The primary objective of this study was to provide an insight into the implementation of the Japanese Kaizen – to increase the understanding of the relationship between shop floor management tools and the two improvement practices (QCCs and Teians) and their long-term outcomes. The objectives of this research were:

• To define the roles of QCCs and Teians in Kaizen;
• To describe the implementation of the building block shop floor management tools;
• To demonstrate the importance of shop floor management tools in supporting Kaizen;
• To explore the relationships between the Kaizen practices, shop floor management tools, and their long-term outcomes;

• To provide a better understanding of Kaizen implementation in companies located outside of Japan;
• To provide an empirically tested model for studying and managing the Kaizen practices.

Research Questions
The research was conducted to address the following questions:

1. What is the Japanese Kaizen? How does it differ from other improvement systems?
2. What are QCCs and Teians? How do these two practices differ from each other in collecting improvement ideas?
3. What is the relationship between these two Kaizen practices?

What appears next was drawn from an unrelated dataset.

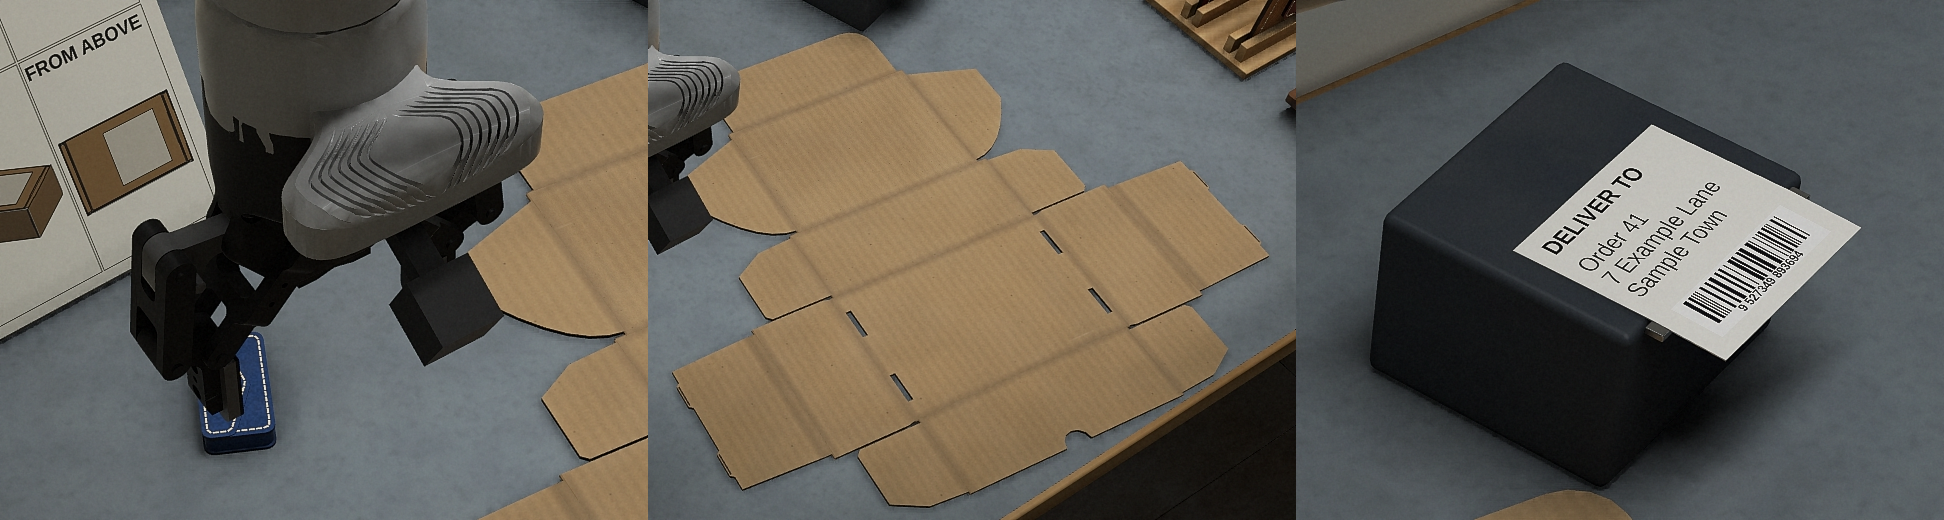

Are they mutually inclusive and supportive of each other? If not, how do they impact on each other?
4. How can the practices of the Japanese Kaizen be adopted and implemented to sustain long-term continuous improvement?
5. What are the building block shop floor management tools? In what sequence should they be implemented?
6. In what ways are the shop floor management tools inter-dependent with the Kaizen practices? Can they be implemented independently of each other to support the Kaizen practices?
7. What is the relationship between these two Kaizen practices and their outcomes? How do these practices produce better outcome measures as well as sustaining long- term continuous improvement?

The outcome of these research questions were obtained by empirical research. Structural equation modelling was used to explore and investigate the relationships between the shop floor management tools, Kaizen and their associated outcomes.

Research Model and Hypotheses
On the basis of the three underlying characteristics of Kaizen (as described in Section 1.2), a theoretical model was developed to support the study. This model represents the relationships between shop floor management tools, improvement implementation and improvement outcomes (Figure 1.3).